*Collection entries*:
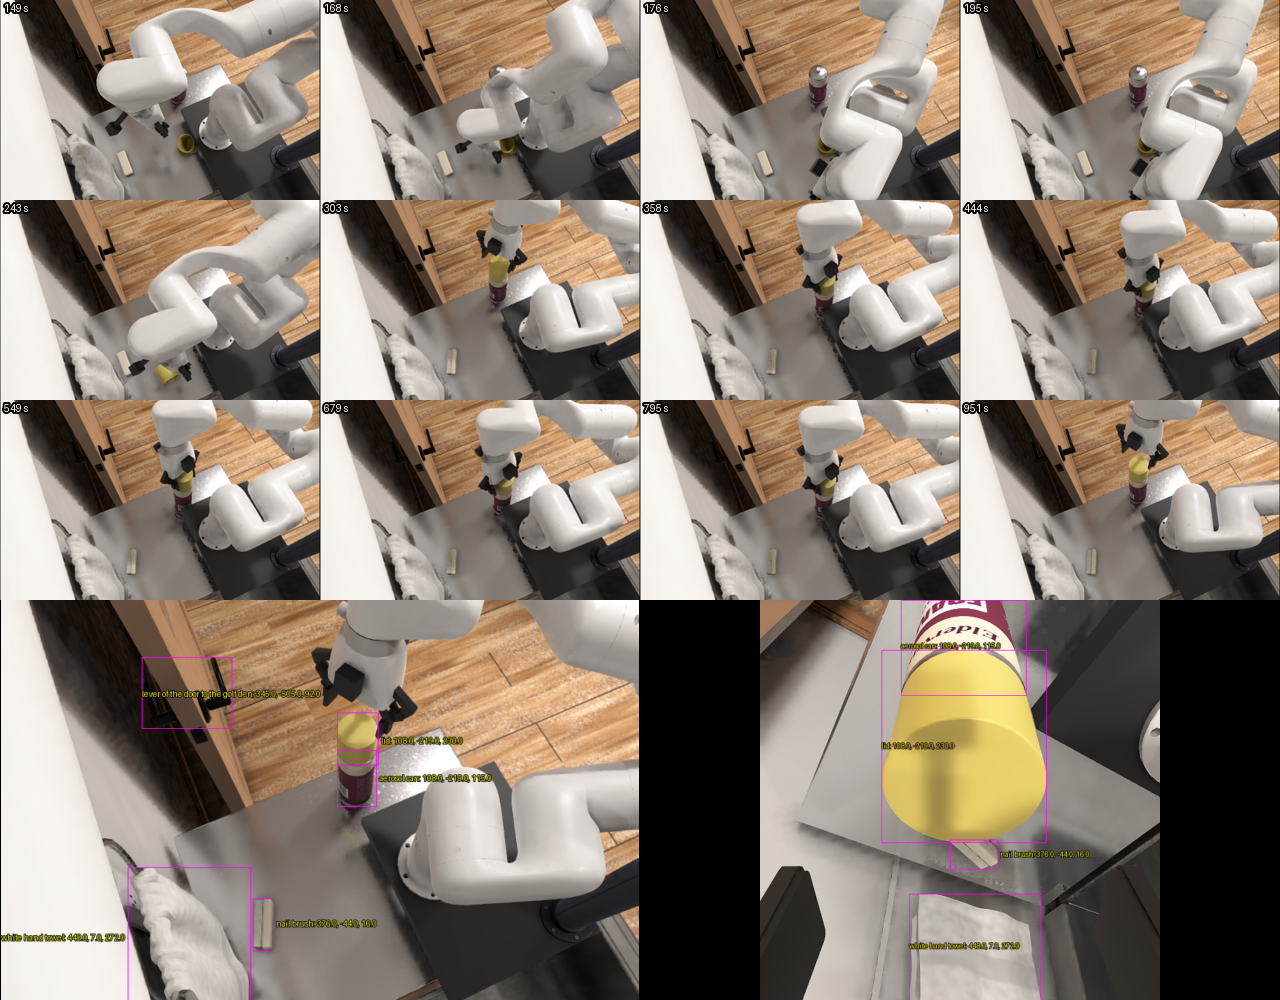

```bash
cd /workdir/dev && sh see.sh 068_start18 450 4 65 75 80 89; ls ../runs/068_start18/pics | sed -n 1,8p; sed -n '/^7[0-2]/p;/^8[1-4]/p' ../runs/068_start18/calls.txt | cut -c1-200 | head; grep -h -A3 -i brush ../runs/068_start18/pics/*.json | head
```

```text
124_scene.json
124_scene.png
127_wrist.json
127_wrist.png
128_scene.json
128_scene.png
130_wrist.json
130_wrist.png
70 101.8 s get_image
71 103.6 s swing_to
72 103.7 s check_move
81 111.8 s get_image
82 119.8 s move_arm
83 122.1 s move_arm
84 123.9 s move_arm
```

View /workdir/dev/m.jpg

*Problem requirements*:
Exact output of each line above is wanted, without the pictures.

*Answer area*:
```bash
cd /workdir/dev && sh see.sh 068_start18 450 4 65 75 80 89; ls ../runs/068_start18/pics | sed -n 1,8p; sed -n '/^7[0-2]/p;/^8[1-4]/p' ../runs/068_start18/calls.txt | cut -c1-200 | head; grep -h -A3 -i brush ../runs/068_start18/pics/*.json | head
```

```text
124_scene.json
124_scene.png
127_wrist.json
127_wrist.png
128_scene.json
128_scene.png
130_wrist.json
130_wrist.png
70 101.8 s get_image
71 103.6 s swing_to
72 103.7 s check_move
81 111.8 s get_image
82 119.8 s move_arm
83 122.1 s move_arm
84 123.9 s move_arm
```

View /workdir/dev/m.jpg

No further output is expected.